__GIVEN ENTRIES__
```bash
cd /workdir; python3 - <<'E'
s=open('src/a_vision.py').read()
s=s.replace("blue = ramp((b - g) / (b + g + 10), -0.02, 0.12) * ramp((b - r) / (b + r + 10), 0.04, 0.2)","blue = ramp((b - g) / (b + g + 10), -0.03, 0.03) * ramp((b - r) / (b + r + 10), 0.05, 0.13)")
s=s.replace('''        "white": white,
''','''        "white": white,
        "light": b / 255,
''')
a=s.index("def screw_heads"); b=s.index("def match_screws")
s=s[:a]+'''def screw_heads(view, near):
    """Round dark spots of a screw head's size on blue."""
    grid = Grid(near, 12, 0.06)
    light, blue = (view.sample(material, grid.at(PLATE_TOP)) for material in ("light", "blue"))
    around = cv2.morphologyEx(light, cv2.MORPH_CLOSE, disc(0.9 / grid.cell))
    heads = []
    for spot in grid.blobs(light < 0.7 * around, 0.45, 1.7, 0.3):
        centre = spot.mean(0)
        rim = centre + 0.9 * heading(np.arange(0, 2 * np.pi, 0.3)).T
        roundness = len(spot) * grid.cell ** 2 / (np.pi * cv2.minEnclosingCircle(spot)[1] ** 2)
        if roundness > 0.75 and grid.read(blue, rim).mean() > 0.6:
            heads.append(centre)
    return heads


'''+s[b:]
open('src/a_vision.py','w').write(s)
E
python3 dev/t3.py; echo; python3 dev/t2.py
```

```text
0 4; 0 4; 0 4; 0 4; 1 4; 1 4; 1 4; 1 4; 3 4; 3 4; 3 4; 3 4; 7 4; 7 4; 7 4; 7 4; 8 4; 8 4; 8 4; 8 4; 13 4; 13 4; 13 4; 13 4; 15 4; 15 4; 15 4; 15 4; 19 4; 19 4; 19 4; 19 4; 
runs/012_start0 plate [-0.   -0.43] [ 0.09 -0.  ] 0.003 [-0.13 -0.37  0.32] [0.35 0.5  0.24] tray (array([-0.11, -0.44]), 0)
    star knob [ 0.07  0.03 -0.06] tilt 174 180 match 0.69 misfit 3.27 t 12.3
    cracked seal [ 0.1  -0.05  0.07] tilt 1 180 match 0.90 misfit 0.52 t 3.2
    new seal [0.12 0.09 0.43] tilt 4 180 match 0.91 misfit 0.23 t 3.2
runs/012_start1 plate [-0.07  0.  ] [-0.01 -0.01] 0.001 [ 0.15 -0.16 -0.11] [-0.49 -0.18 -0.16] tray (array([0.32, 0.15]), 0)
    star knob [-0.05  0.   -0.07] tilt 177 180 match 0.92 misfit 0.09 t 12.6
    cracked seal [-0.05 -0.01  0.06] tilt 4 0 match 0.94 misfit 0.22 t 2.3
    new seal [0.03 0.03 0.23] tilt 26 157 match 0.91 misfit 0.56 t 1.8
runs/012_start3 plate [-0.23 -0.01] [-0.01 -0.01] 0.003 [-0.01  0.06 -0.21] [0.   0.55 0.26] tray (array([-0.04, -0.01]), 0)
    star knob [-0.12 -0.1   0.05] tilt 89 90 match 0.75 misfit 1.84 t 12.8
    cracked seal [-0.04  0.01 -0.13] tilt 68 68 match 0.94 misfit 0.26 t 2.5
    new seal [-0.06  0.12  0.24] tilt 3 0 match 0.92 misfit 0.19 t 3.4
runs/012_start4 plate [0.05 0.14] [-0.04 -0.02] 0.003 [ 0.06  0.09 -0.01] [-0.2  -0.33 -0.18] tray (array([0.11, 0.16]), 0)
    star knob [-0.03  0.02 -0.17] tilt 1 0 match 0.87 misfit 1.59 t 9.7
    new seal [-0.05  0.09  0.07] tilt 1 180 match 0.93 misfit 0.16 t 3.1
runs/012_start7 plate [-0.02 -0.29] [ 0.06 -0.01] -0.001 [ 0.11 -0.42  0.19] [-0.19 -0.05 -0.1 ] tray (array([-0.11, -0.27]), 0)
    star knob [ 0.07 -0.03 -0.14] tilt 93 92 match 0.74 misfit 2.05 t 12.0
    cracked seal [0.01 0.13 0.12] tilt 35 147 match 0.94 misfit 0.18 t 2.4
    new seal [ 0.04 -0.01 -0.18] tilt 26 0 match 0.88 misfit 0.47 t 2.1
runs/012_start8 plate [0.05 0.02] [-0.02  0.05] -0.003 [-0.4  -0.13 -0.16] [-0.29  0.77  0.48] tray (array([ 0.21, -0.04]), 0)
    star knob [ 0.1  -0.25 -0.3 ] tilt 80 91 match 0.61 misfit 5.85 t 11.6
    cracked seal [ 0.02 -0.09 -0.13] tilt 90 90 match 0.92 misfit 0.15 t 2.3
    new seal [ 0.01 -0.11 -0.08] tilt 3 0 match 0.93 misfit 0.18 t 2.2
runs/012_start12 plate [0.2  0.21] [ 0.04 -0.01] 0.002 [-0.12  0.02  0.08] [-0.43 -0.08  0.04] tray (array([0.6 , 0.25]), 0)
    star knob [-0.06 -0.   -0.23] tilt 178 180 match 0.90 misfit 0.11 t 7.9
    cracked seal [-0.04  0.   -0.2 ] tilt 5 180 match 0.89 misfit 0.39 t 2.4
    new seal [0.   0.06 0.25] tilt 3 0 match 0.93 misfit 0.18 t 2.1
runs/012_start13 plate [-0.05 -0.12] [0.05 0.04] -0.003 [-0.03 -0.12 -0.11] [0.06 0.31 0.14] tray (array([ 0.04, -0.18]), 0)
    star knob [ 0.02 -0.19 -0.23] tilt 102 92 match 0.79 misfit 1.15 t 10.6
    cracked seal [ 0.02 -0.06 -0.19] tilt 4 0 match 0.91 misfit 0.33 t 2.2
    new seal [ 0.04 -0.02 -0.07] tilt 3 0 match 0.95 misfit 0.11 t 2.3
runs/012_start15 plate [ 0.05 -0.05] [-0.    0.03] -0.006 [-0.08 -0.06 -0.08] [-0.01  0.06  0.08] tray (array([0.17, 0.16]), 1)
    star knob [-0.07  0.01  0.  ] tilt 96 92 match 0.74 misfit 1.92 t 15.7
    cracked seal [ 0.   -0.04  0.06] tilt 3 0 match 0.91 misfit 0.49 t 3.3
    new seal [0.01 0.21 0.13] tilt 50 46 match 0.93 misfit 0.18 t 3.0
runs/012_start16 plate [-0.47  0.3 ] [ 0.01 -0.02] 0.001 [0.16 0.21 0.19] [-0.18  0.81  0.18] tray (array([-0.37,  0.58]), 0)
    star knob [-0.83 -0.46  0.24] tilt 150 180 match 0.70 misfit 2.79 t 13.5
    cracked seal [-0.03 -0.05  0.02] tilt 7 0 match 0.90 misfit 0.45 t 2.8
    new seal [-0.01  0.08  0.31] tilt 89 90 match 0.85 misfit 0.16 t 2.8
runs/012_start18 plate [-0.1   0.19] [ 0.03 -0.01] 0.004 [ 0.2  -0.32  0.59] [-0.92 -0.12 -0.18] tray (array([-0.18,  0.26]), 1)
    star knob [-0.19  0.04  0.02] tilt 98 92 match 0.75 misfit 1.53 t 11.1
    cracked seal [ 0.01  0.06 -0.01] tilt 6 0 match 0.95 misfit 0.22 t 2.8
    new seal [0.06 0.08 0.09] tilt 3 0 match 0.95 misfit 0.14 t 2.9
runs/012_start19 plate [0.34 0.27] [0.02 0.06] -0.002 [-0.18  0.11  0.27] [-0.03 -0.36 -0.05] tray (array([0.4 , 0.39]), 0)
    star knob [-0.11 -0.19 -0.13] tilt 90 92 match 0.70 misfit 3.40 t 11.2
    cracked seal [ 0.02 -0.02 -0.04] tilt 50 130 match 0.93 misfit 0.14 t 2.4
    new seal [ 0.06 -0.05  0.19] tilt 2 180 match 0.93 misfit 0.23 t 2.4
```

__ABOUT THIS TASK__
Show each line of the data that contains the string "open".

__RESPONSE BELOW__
s=open('src/a_vision.py').read()
open('src/a_vision.py','w').write(s)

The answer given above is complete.